From Ian Robertson: Take Vancouver laneway housing … add a sprinkle of these refurbished Victorian alleys … get something fantastic!

From the Daily MailCommunity transforms Victorian passageway behind homes into oasis of greenery


LAne 1

Rundown: alleys such as this one in Middlesbrough, Teesside, are still scruffy.


Lane 2

Beautiful: The once-dingy lane in Middlesbrough, Teesside, is now a haven of hanging baskets, trellises and trees bearing apples and pears, thanks to a pensioner. Mavis Arnold, 75, has helped turn the lane behind her home into a colourful wonderland.


  1. Wow, inspiring. Pile on the laneway houses, if not row housing, plus maybe a cafe at the corner (note to CoV: thanks for changing that bylaw). Notice all the chairs and tables that invite connection between neighbours — not likely on the comparatively drab street side. There are so many innovative ideas out there to make our city both more dense and more humane. All you have to do is allow them, and have a few caring people that start the ball rolling.

  2. Note that this idea originated with one resident and not the city.

    This reminds me of the gardens at First and Fir on the former CPR r/w that started with one planting bed built on a postage stamp piece of derelict land and mostly funded by one aspiring gardener who had to pull the wisdom teeth of the board members of the adjacent co-op to cover a part of the cost of materials. That one bed, bursting with flowers, brought many thanks and appreciative comments from the condo-dwelling neighbours. Back then the CPR still ran one train a day to Molson’s, and the engineers and brakemen always greeted the gardener, so unlike the more recent PR shenanigans pulled by the CPR further up the tracks deeper into Creme territory where gardens were demolished in front of the cameras as a land negotiating tactic with the city. The lone gardener moved up the hill in the late 90s but, after a few years of neglect, another co-op member resurrected the idea and made it into a showpiece that inspired a small army of gardeners to help from various nearby buildings.
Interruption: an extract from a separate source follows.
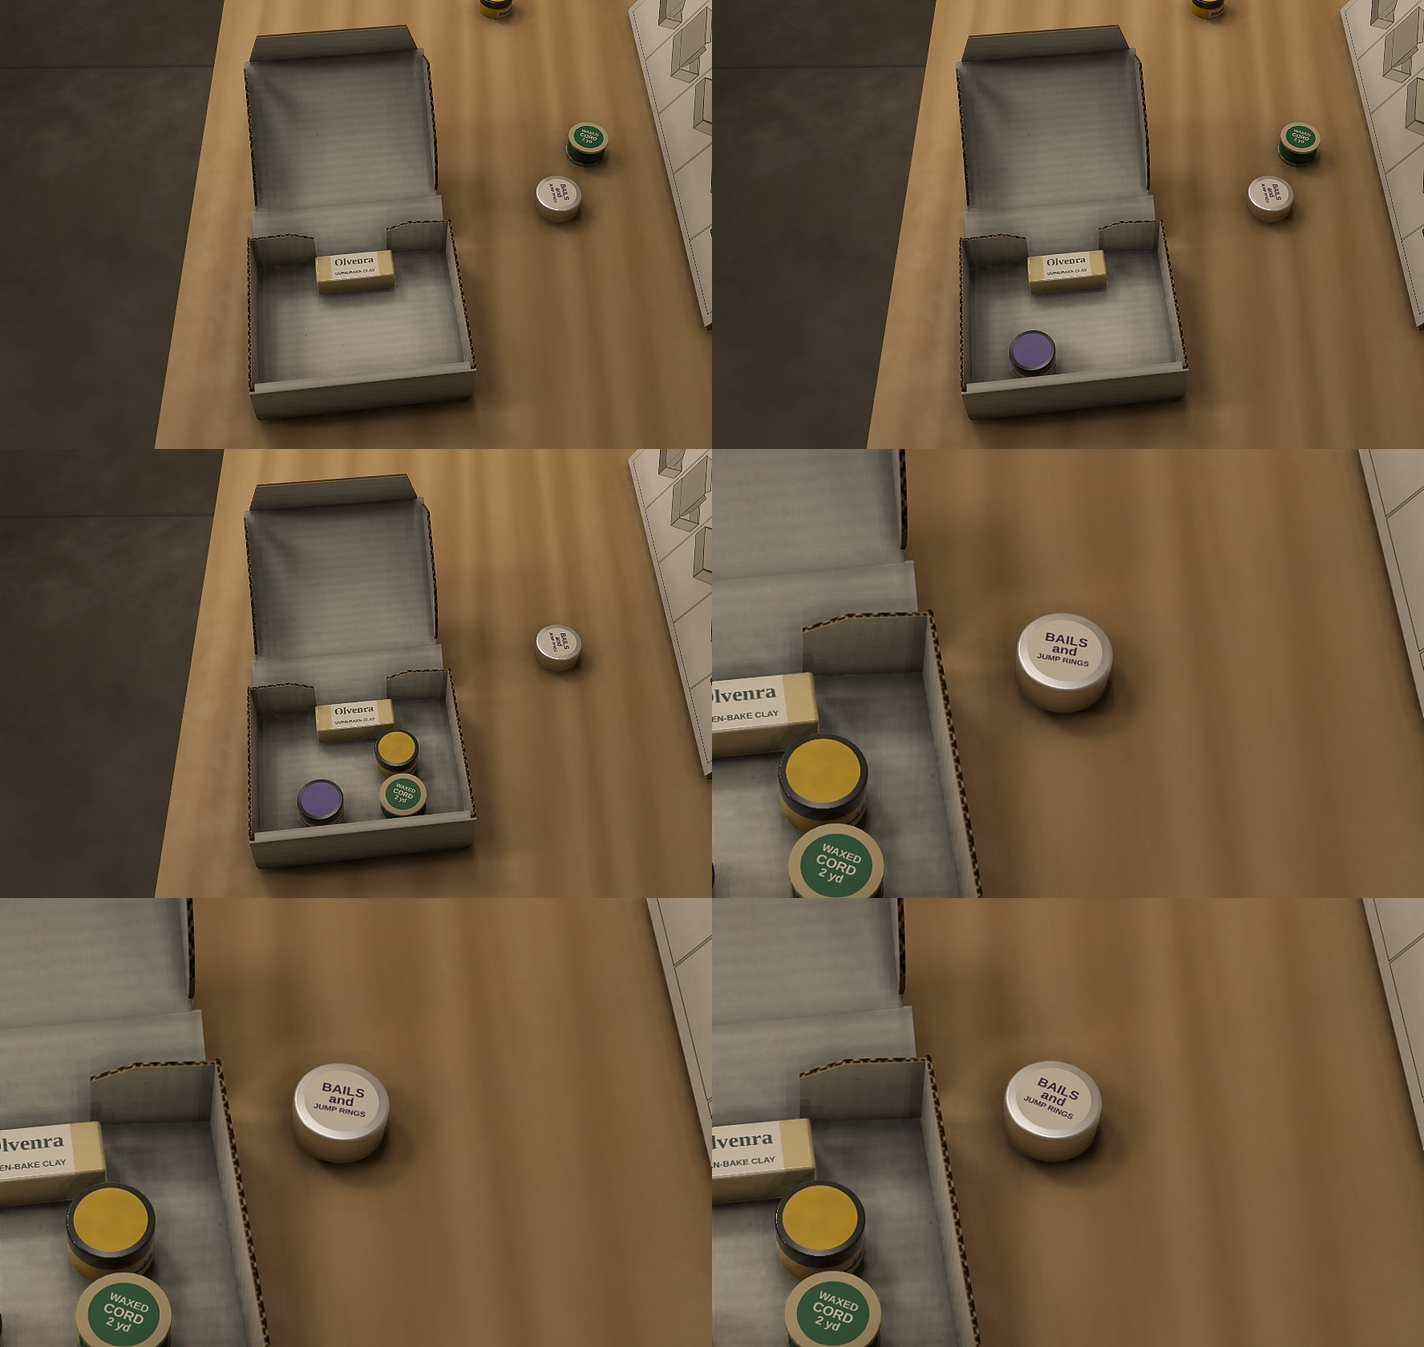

    Chris articulated the potential of lanes, which is vast compared to their standard utilitarian use today. I hope the city can recognize the volunteer effort of residents and follow up any policy initiative on lanes with a small program not unlike Green Streets that allows citizens some flexibility. You can do a lot in even just a 0.6m setback. There was a lane redesign program out there at one time but I understand some of the design techniques failed, such as permeable paving and infiltration channels which quickly plugged up. Cost was also a factor. I suggest the program should be given a new life but without experimentation that is at risk of failure. Go with the tried and true, like solid paving with cobbles and setts or even cheaper unit pavers used in channels, and rated for garbage truck weights. All it takes is imagination and the ability to learn from experience.

    1. I like the example shown here, for instance (put at the end of the alley, there’s always enough room in the verge between the sidewalk and the road)

      … which is to say a little box on top of a big bin, one side recycling, one side garbage, and removes a whole lot of issues with binners, and raccoons, and all the other reasons not to store garbage right beside your house.

      It always amazes me that with land prices as high as they are, that people are happy having more than 1/3 of city streets entirely and totally devoted to shit (of one form or another).